In recent years, the consequences of climate change have become more than obvious with dramatic impacts to economy as well as society. At the same time energy crisis also significantly affects the living conditions of citizens. In this context, the European Union has decided to follow a transition policy with the ultimate goal of achieving climate neutrality by 2050. An important objective of this transition policy is to reduce the carbon footprint of the building sector, as buildings account for about approximately 40 % of energy consumption and 37 % of CO2 emissions in the EU. To achieve this, a complete cessation of fossil fuel use for heating, cooling, and hot water supply (DHW) is necessary. In this framework, combined with the demand of renewable energy sources (RES) increase for electricity generation, the use of heat pumps is significantly promoted, especially in combination with other RES systems. Decarbonising the electricity grid is a key issue to European Policy for the energy and climate because contributes to the reduction of both operational as well as embodied carbon in buildings.
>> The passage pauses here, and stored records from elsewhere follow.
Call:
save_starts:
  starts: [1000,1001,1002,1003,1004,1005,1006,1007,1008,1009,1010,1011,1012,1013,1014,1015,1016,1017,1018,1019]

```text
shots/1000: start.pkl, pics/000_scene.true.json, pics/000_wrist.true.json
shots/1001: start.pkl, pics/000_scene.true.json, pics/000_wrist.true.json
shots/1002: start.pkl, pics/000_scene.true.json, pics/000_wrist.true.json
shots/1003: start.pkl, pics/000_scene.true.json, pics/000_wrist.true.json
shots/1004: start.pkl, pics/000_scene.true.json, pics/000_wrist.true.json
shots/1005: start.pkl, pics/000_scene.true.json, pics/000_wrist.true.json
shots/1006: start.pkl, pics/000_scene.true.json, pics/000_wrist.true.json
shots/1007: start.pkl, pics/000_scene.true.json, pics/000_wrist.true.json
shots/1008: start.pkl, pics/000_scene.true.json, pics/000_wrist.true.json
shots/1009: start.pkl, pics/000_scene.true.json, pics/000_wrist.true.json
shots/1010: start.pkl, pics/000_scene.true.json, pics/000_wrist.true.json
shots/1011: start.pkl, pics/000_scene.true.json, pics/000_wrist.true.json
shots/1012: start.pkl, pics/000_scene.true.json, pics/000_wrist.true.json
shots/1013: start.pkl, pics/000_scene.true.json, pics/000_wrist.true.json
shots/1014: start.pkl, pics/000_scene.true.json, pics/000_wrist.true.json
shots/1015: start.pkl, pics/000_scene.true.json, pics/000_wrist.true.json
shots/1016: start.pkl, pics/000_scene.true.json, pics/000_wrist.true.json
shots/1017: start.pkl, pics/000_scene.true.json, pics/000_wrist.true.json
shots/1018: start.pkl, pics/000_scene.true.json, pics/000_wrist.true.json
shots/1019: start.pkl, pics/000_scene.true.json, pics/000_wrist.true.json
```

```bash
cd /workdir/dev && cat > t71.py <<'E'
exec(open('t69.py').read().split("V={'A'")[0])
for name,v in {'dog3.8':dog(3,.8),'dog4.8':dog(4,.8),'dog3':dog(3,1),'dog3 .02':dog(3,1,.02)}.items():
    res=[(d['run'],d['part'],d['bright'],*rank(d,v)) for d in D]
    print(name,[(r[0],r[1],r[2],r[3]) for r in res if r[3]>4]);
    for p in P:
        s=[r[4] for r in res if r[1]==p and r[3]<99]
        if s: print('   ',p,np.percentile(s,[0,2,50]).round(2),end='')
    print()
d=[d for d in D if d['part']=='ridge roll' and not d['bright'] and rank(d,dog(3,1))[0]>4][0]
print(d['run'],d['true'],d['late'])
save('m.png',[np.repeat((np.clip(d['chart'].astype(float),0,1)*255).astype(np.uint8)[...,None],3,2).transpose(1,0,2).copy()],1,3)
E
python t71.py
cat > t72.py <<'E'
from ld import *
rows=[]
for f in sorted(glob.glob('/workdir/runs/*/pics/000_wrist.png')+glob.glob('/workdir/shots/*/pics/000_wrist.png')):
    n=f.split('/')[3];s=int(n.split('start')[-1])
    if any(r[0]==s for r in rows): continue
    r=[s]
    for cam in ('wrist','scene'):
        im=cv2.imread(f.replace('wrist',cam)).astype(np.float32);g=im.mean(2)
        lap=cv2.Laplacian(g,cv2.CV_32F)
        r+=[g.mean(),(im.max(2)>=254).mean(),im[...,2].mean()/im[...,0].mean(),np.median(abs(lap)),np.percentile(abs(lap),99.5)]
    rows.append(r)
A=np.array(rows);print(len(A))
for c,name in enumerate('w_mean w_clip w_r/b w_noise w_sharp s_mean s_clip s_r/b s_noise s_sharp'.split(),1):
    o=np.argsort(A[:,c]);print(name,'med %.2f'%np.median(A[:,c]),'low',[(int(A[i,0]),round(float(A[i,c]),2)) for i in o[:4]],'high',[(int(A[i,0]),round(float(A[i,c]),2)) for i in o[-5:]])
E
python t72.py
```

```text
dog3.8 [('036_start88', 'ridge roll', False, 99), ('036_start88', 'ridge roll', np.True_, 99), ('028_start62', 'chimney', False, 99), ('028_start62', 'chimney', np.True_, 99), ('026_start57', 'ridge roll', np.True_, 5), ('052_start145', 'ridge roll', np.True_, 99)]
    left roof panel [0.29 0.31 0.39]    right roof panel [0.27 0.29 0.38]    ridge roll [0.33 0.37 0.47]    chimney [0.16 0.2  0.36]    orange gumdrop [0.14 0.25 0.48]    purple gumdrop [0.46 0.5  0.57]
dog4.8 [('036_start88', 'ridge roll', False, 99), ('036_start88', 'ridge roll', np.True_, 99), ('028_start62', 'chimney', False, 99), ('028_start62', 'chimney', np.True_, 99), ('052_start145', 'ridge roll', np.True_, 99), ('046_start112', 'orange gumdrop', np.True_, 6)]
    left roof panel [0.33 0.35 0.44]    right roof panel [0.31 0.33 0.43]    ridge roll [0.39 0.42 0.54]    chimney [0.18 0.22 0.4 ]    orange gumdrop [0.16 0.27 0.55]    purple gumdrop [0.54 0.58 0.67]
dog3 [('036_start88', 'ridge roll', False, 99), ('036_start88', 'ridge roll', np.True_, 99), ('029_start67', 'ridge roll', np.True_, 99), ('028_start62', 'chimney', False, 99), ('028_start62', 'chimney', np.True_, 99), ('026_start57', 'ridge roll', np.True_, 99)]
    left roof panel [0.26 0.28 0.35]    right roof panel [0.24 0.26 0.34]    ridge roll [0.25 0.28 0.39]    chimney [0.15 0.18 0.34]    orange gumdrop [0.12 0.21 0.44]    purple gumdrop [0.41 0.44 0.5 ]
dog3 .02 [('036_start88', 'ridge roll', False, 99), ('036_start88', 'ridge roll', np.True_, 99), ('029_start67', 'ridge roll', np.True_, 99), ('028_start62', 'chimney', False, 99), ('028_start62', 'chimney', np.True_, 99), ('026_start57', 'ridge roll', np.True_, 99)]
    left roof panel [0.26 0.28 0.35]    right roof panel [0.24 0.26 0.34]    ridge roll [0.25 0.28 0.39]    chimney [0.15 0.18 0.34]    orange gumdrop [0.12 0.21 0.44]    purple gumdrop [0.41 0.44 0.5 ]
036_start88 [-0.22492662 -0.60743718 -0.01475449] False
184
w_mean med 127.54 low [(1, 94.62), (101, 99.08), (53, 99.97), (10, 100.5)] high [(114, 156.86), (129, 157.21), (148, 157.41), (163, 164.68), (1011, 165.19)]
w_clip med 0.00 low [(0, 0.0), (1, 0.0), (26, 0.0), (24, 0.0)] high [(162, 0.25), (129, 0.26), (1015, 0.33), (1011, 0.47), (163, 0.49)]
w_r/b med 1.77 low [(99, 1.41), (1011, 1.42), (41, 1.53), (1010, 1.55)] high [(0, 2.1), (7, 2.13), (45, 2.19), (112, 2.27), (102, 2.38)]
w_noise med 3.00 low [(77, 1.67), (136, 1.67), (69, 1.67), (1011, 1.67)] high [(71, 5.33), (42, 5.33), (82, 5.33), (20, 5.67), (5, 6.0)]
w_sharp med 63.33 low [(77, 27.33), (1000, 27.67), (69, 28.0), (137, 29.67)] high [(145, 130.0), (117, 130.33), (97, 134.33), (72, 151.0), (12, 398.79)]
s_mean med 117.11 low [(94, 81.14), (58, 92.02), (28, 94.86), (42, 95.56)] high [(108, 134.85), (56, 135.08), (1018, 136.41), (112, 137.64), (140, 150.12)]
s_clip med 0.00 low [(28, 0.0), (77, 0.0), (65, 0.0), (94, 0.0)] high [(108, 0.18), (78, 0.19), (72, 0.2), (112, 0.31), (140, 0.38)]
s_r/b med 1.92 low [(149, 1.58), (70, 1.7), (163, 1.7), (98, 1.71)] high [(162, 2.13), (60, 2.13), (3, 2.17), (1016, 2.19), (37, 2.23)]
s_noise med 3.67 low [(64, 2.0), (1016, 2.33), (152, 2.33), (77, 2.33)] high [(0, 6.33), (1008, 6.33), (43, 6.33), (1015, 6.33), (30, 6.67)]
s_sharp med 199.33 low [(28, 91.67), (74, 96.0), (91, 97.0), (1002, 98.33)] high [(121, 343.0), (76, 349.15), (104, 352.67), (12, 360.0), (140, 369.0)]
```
The main goal of this research is to study and optimize the heat pump system use for heating and DHW process, assisted by thermal/photovoltaic systems (PV/T) as auxiliary energy system by forming an objective function and define Key Performance Indicators for the efficient monitoring and evaluation of the system studied. The use of thermal/photovoltaic PV/T panels, simultaneous heating of the water in the system and production of electricity is feasible. The system under study is applied to two typical residential buildings, where the variation between them lies in the different overall heat transfer coefficients. The study is conducted using the TRNSYS (Transient System Simulation) software.

Suggested Citation

  • Giama, Effrosyni & Sittas, Konstantinos & Chantzis, Georgios & Papadopoulos, Agis, 2025. "Carbon neutrality in the building sector: Optimization of heat pumps operation in combination to PV/T as auxiliary renewable energy system," Energy, Elsevier, vol. 330(C).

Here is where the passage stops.